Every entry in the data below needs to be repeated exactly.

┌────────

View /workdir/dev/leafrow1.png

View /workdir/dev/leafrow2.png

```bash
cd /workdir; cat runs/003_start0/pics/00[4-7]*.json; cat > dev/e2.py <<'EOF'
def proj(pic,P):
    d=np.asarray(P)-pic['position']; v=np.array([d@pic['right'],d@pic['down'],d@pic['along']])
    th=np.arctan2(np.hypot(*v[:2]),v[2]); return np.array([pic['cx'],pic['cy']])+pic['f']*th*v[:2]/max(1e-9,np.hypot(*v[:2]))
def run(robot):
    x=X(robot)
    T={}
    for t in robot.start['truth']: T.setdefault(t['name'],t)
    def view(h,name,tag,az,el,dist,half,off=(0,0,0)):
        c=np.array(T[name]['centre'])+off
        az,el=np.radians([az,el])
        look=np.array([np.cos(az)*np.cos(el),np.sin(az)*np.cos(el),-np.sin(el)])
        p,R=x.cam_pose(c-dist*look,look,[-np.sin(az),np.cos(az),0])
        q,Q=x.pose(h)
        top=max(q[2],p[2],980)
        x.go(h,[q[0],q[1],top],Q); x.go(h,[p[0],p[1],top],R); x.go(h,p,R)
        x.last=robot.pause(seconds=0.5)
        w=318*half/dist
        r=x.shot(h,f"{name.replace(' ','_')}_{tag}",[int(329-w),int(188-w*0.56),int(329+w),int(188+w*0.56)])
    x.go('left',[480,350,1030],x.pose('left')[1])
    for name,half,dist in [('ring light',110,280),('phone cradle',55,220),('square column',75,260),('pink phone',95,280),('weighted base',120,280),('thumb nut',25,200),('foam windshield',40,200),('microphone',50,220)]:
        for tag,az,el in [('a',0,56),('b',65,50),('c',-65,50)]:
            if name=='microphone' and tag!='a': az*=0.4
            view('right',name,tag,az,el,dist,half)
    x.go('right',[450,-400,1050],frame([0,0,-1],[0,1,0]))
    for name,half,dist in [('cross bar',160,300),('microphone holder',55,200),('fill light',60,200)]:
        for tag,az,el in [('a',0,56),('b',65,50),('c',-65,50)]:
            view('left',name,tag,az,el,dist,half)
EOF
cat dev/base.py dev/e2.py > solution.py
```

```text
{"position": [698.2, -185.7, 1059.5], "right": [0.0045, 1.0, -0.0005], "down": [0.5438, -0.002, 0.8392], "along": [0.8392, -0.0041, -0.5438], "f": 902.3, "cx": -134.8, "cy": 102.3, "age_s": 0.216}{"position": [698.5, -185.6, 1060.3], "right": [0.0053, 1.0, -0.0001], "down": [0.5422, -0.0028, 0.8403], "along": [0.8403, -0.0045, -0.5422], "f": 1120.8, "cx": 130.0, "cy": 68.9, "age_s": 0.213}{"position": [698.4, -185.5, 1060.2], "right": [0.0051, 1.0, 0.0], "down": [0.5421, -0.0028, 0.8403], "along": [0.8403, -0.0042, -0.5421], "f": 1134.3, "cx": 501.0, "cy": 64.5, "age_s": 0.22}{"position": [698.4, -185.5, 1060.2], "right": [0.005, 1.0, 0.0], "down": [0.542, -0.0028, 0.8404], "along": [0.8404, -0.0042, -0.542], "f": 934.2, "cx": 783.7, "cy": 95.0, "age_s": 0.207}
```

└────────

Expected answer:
View /workdir/dev/leafrow1.png

View /workdir/dev/leafrow2.png

```bash
cd /workdir; cat runs/003_start0/pics/00[4-7]*.json; cat > dev/e2.py <<'EOF'
def proj(pic,P):
    d=np.asarray(P)-pic['position']; v=np.array([d@pic['right'],d@pic['down'],d@pic['along']])
    th=np.arctan2(np.hypot(*v[:2]),v[2]); return np.array([pic['cx'],pic['cy']])+pic['f']*th*v[:2]/max(1e-9,np.hypot(*v[:2]))
def run(robot):
    x=X(robot)
    T={}
    for t in robot.start['truth']: T.setdefault(t['name'],t)
    def view(h,name,tag,az,el,dist,half,off=(0,0,0)):
        c=np.array(T[name]['centre'])+off
        az,el=np.radians([az,el])
        look=np.array([np.cos(az)*np.cos(el),np.sin(az)*np.cos(el),-np.sin(el)])
        p,R=x.cam_pose(c-dist*look,look,[-np.sin(az),np.cos(az),0])
        q,Q=x.pose(h)
        top=max(q[2],p[2],980)
        x.go(h,[q[0],q[1],top],Q); x.go(h,[p[0],p[1],top],R); x.go(h,p,R)
        x.last=robot.pause(seconds=0.5)
        w=318*half/dist
        r=x.shot(h,f"{name.replace(' ','_')}_{tag}",[int(329-w),int(188-w*0.56),int(329+w),int(188+w*0.56)])
    x.go('left',[480,350,1030],x.pose('left')[1])
    for name,half,dist in [('ring light',110,280),('phone cradle',55,220),('square column',75,260),('pink phone',95,280),('weighted base',120,280),('thumb nut',25,200),('foam windshield',40,200),('microphone',50,220)]:
        for tag,az,el in [('a',0,56),('b',65,50),('c',-65,50)]:
            if name=='microphone' and tag!='a': az*=0.4
            view('right',name,tag,az,el,dist,half)
    x.go('right',[450,-400,1050],frame([0,0,-1],[0,1,0]))
    for name,half,dist in [('cross bar',160,300),('microphone holder',55,200),('fill light',60,200)]:
        for tag,az,el in [('a',0,56),('b',65,50),('c',-65,50)]:
            view('left',name,tag,az,el,dist,half)
EOF
cat dev/base.py dev/e2.py > solution.py
```

```text
{"position": [698.2, -185.7, 1059.5], "right": [0.0045, 1.0, -0.0005], "down": [0.5438, -0.002, 0.8392], "along": [0.8392, -0.0041, -0.5438], "f": 902.3, "cx": -134.8, "cy": 102.3, "age_s": 0.216}{"position": [698.5, -185.6, 1060.3], "right": [0.0053, 1.0, -0.0001], "down": [0.5422, -0.0028, 0.8403], "along": [0.8403, -0.0045, -0.5422], "f": 1120.8, "cx": 130.0, "cy": 68.9, "age_s": 0.213}{"position": [698.4, -185.5, 1060.2], "right": [0.0051, 1.0, 0.0], "down": [0.5421, -0.0028, 0.8403], "along": [0.8403, -0.0042, -0.5421], "f": 1134.3, "cx": 501.0, "cy": 64.5, "age_s": 0.22}{"position": [698.4, -185.5, 1060.2], "right": [0.005, 1.0, 0.0], "down": [0.542, -0.0028, 0.8404], "along": [0.8404, -0.0042, -0.542], "f": 934.2, "cx": 783.7, "cy": 95.0, "age_s": 0.207}
```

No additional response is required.